Столь же рачительно отношение о. Сергия к созидаемой веками человеческой культуре, как духовной, так и мирской, секуляризацию которой он считал неизбежным историческим этапом. Следуя за терминологией О. Шпенглера, он проводил различие между культурой и цивилизацией, т.е. между творческим преображением мира (хотя не бытийным, а только символическим, как это имеет место в художественной деятельности) – и конформным, «мещанским», рабским приспособлением к миру, лежащему во зле (путь народа Божия и противоположный путь Каина, в исторической ткани идущие параллельно). Достижения на первом пути он отстаивал от мнимоблагочестивого пренебрежения, не желая уступать ничего позитивно ценного в них «велиару» и веруя в их сохранение для вечности. Но на путях Каина, в череде мировых войн, предсказывал неизбежное возгорание «вавилонской башни мещанской цивилизации новоевропеизма». Как философ культуры он и здесь пролагал царский путь между аскетическим нигилизмом в духе Савонаролы (отвержение «суеты сует») и безбрежной игрой с абсурдными артефактами. Его формула: искусство должно быть свободно от морали, но не от Добра, от религии, но не от Бога – парадоксальна, но этот парадокс сразу схватывается сознанием как наилучший творческий рецепт и ориентир в нашем раздерганном мире «постсовременности».

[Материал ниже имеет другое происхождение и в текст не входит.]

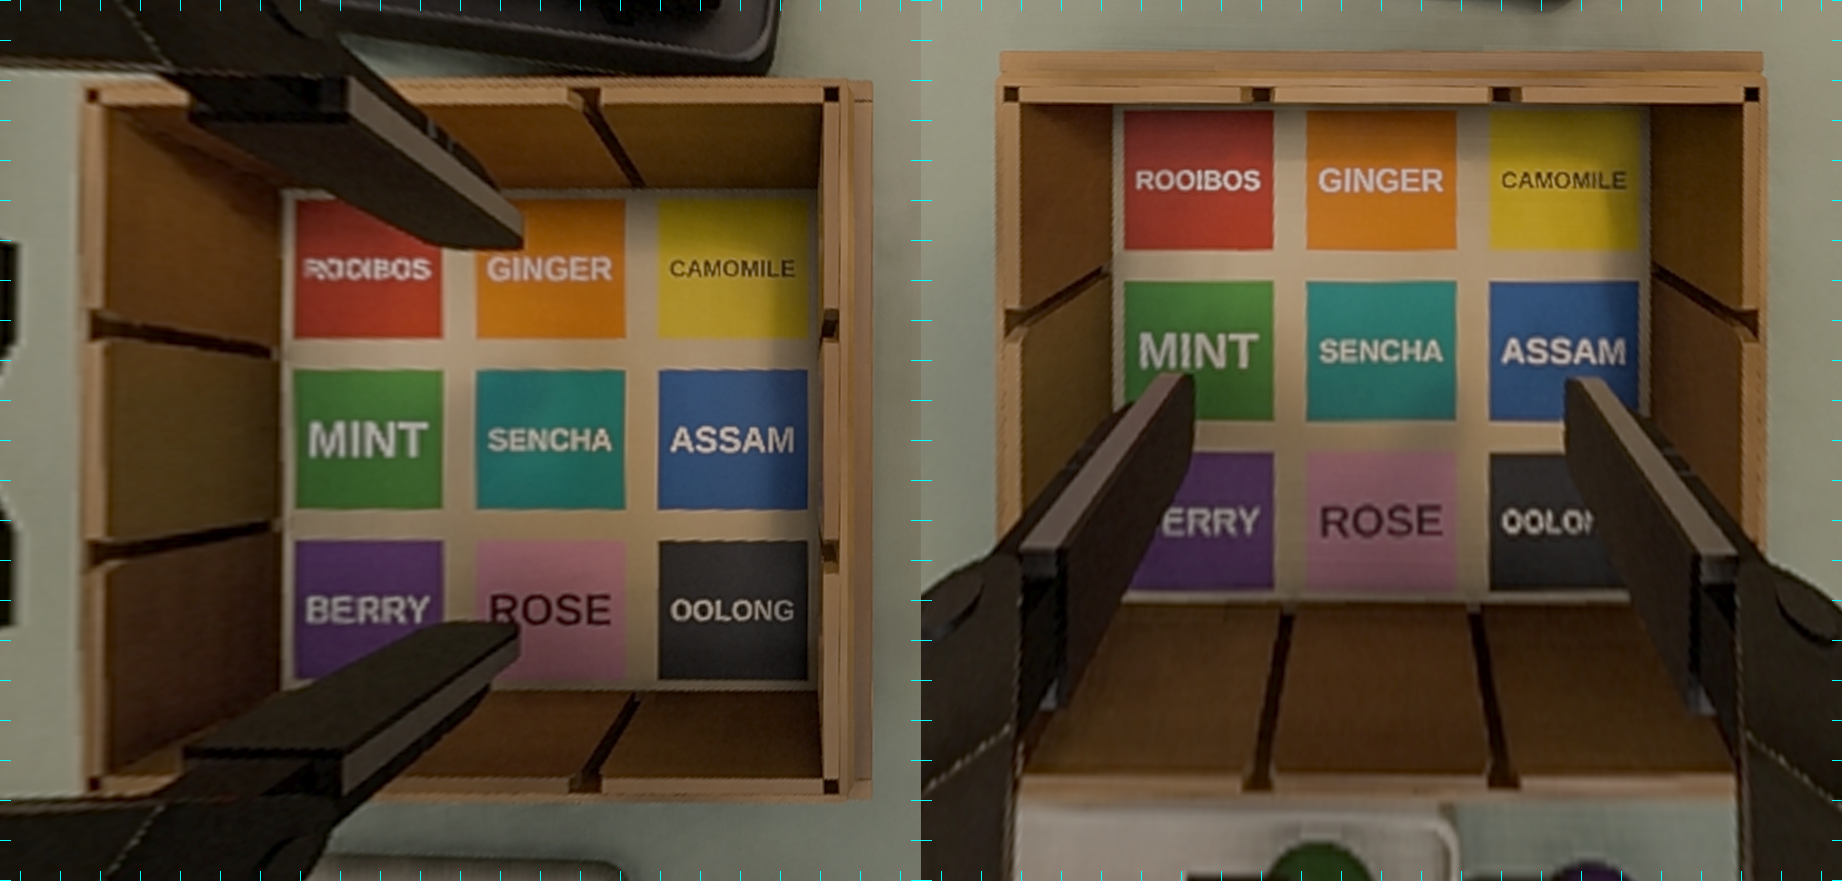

Литература о феномене Сергея Булгакова, о его общественных идеях, монументальных философии и богословии весьма обширна и даже многоязычна, конференции, посвященные его памяти и творчеству, собирают (или, по крайней мере, собирали до наметившегося ныне интеллектуального упадка и растерянности) участников со всего света. Очень многое сделал своими парижскими изданиями для введения в публичный оборот его творений не сомневавшийся в его гении Николай Алексеевич Струве. Но у мыслителя сейчас вряд ли найдутся прямые последователи, особенно при нарастающем скепсисе по отношению к русской религиозной философии – как и не философии вовсе, а бессистемной и безответственной эссеистике. Однако мне кажется, что о. Сергий Булгаков, пока по-настоящему не прочитанный, далеко не оцененный в его прозрениях и предвосхищениях, в его чертах исключительной интеллектуальной честности и духовной самопроверки, еще дождется своего часа. Притом дождется именно в среде, скажем по старинке, христианской общественности – как тот, кто вводит в «разум истины». Ибо он умеет учить вере, способной устоять перед любыми запросами разума, не сбрасывая их со счетов.

 

______________________________________________________

От автора. В сентябре 2022 г. в российском культурном пространстве отмечалось (шире, чем можно было ожидать) столетие т.н. «философских пароходов» (условный термин С.С. Хоружего) – грустный юбилей высылки виднейших представителей русской интеллигенции из Советской России, в основном – по морю. Соответственно, в прессе появилось множество меморий об изгнанниках, на ТВ-канале «Культура» был представлен замечательный цикл историка Феликса Разумовского. В числе прочих начинаний Свято-Филаретовским богословским институтом в Москве, в Доме Русского Зарубежья им. А.С. Солженицына, была организована выставка книжных и иллюстративных экспонатов «Философский пароход. Семь пассажиров». Ее целью стало сжато и наглядно познакомить посетителей с судьбой и трудами этих «семи» – Н. Бердяева, С. Франка. Н. Лосского, И. Ильина, Ф. Степуна, П. Сорокина, прот. С. Булгакова, – и для составления текстов о каждом из них устроителями были приглашены авторы. Мне выпала честь написать очерк о Сергее Николаевиче Булгакове. Этот очерк, как и прочие, был продемонстрирован на соответствующем стенде в свернутом виде файла. Нигде более он не публиковался.